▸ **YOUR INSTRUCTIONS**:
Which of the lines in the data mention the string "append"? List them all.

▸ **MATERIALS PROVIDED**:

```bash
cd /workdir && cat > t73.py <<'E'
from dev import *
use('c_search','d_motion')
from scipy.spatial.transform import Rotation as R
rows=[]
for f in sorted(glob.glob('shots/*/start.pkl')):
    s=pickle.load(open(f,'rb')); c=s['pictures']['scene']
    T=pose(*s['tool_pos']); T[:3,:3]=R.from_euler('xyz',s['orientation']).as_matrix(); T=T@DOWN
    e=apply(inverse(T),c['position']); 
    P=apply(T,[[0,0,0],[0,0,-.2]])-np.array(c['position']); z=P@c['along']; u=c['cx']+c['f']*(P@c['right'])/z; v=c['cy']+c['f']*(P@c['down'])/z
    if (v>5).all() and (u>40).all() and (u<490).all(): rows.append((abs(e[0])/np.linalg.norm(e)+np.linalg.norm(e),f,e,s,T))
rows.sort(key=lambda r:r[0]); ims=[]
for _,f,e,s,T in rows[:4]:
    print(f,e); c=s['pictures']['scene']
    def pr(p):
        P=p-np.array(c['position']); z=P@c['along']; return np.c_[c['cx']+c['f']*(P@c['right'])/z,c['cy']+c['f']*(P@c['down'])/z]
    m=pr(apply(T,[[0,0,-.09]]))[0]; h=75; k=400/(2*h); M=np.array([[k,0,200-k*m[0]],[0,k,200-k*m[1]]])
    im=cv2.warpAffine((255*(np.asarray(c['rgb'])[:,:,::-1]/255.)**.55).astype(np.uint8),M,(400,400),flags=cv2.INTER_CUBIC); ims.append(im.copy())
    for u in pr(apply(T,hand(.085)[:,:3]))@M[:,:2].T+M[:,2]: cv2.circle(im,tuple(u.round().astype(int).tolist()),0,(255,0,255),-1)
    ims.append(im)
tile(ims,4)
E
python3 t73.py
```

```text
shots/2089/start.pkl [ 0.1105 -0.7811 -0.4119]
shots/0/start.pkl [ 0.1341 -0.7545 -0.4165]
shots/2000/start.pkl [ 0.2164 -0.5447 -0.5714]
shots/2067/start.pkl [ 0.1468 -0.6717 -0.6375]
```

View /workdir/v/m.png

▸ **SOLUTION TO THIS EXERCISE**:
    if (v>5).all() and (u>40).all() and (u<490).all(): rows.append((abs(e[0])/np.linalg.norm(e)+np.linalg.norm(e),f,e,s,T))
    im=cv2.warpAffine((255*(np.asarray(c['rgb'])[:,:,::-1]/255.)**.55).astype(np.uint8),M,(400,400),flags=cv2.INTER_CUBIC); ims.append(im.copy())
    ims.append(im)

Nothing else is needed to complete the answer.